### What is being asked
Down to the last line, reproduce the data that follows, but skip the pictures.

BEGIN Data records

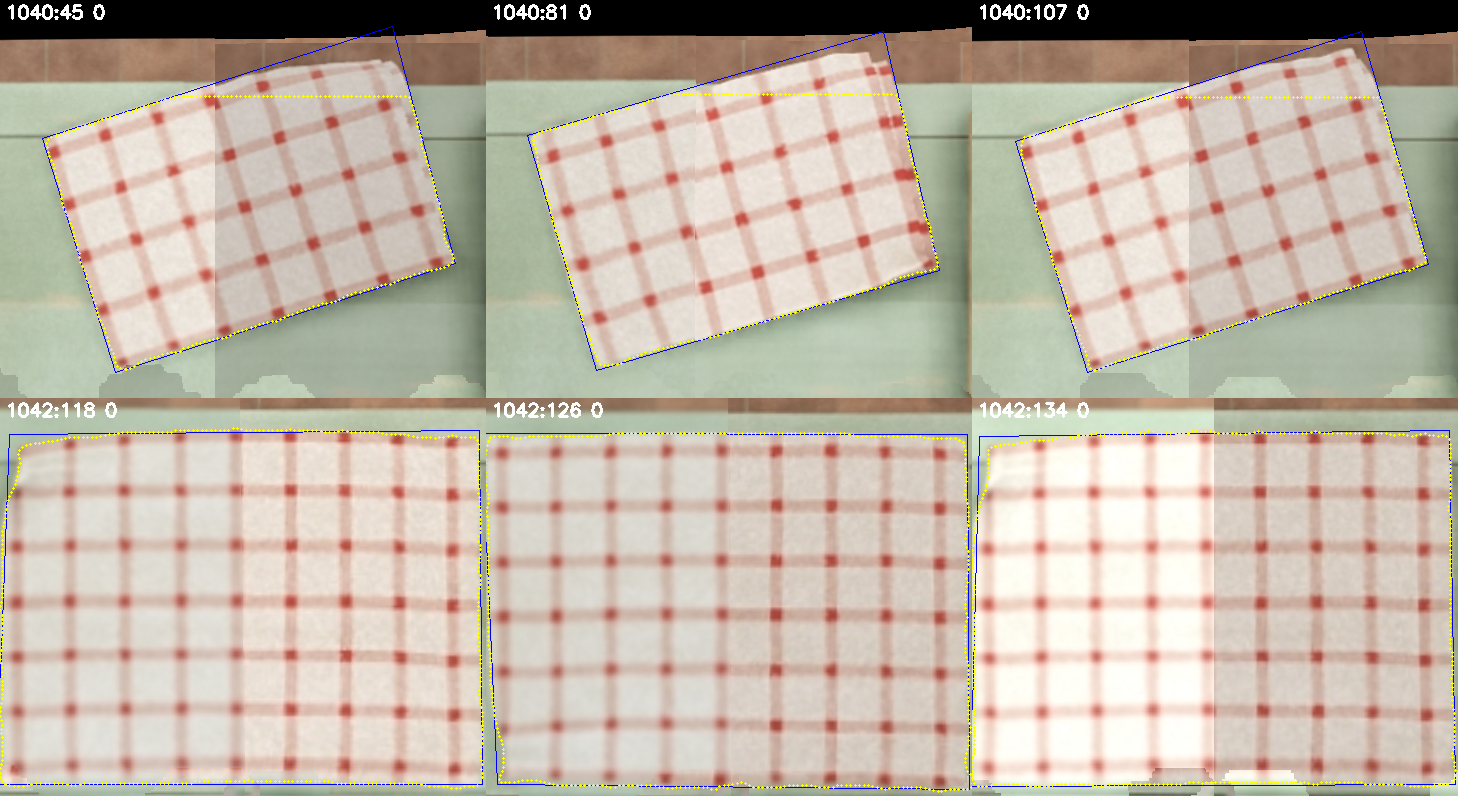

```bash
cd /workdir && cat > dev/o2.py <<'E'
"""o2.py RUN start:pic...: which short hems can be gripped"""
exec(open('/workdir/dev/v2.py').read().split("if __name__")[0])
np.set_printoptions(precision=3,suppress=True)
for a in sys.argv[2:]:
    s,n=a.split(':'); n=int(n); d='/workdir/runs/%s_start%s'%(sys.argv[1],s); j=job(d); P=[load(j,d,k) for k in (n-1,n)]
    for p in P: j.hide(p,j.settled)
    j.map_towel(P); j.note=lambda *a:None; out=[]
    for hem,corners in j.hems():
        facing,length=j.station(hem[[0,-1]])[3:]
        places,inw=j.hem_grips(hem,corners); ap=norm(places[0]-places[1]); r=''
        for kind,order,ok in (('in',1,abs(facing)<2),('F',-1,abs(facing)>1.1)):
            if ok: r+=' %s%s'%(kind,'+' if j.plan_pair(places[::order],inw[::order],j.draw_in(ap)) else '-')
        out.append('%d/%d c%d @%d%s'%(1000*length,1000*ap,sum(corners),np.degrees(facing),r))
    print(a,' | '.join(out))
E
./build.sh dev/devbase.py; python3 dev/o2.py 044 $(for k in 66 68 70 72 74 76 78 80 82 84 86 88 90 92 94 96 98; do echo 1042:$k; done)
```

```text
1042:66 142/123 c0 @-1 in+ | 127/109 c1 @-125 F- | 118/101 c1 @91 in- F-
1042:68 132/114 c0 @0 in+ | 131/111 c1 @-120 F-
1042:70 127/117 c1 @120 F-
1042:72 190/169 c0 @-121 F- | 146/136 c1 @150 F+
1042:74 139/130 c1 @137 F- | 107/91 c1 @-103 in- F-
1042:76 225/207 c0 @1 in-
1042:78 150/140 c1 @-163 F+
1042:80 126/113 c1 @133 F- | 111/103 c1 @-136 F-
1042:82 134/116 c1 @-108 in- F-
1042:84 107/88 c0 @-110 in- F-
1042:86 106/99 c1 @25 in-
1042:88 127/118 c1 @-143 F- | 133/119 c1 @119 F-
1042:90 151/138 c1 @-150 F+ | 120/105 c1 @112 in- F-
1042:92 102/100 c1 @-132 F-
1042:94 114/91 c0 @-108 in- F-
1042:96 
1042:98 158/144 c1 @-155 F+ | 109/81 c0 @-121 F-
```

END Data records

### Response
```bash
cd /workdir && cat > dev/o2.py <<'E'
"""o2.py RUN start:pic...: which short hems can be gripped"""
exec(open('/workdir/dev/v2.py').read().split("if __name__")[0])
np.set_printoptions(precision=3,suppress=True)
for a in sys.argv[2:]:
    s,n=a.split(':'); n=int(n); d='/workdir/runs/%s_start%s'%(sys.argv[1],s); j=job(d); P=[load(j,d,k) for k in (n-1,n)]
    for p in P: j.hide(p,j.settled)
    j.map_towel(P); j.note=lambda *a:None; out=[]
    for hem,corners in j.hems():
        facing,length=j.station(hem[[0,-1]])[3:]
        places,inw=j.hem_grips(hem,corners); ap=norm(places[0]-places[1]); r=''
        for kind,order,ok in (('in',1,abs(facing)<2),('F',-1,abs(facing)>1.1)):
            if ok: r+=' %s%s'%(kind,'+' if j.plan_pair(places[::order],inw[::order],j.draw_in(ap)) else '-')
        out.append('%d/%d c%d @%d%s'%(1000*length,1000*ap,sum(corners),np.degrees(facing),r))
    print(a,' | '.join(out))
E
./build.sh dev/devbase.py; python3 dev/o2.py 044 $(for k in 66 68 70 72 74 76 78 80 82 84 86 88 90 92 94 96 98; do echo 1042:$k; done)
```

```text
1042:66 142/123 c0 @-1 in+ | 127/109 c1 @-125 F- | 118/101 c1 @91 in- F-
1042:68 132/114 c0 @0 in+ | 131/111 c1 @-120 F-
1042:70 127/117 c1 @120 F-
1042:72 190/169 c0 @-121 F- | 146/136 c1 @150 F+
1042:74 139/130 c1 @137 F- | 107/91 c1 @-103 in- F-
1042:76 225/207 c0 @1 in-
1042:78 150/140 c1 @-163 F+
1042:80 126/113 c1 @133 F- | 111/103 c1 @-136 F-
1042:82 134/116 c1 @-108 in- F-
1042:84 107/88 c0 @-110 in- F-
1042:86 106/99 c1 @25 in-
1042:88 127/118 c1 @-143 F- | 133/119 c1 @119 F-
1042:90 151/138 c1 @-150 F+ | 120/105 c1 @112 in- F-
1042:92 102/100 c1 @-132 F-
1042:94 114/91 c0 @-108 in- F-
1042:96 
1042:98 158/144 c1 @-155 F+ | 109/81 c0 @-121 F-
```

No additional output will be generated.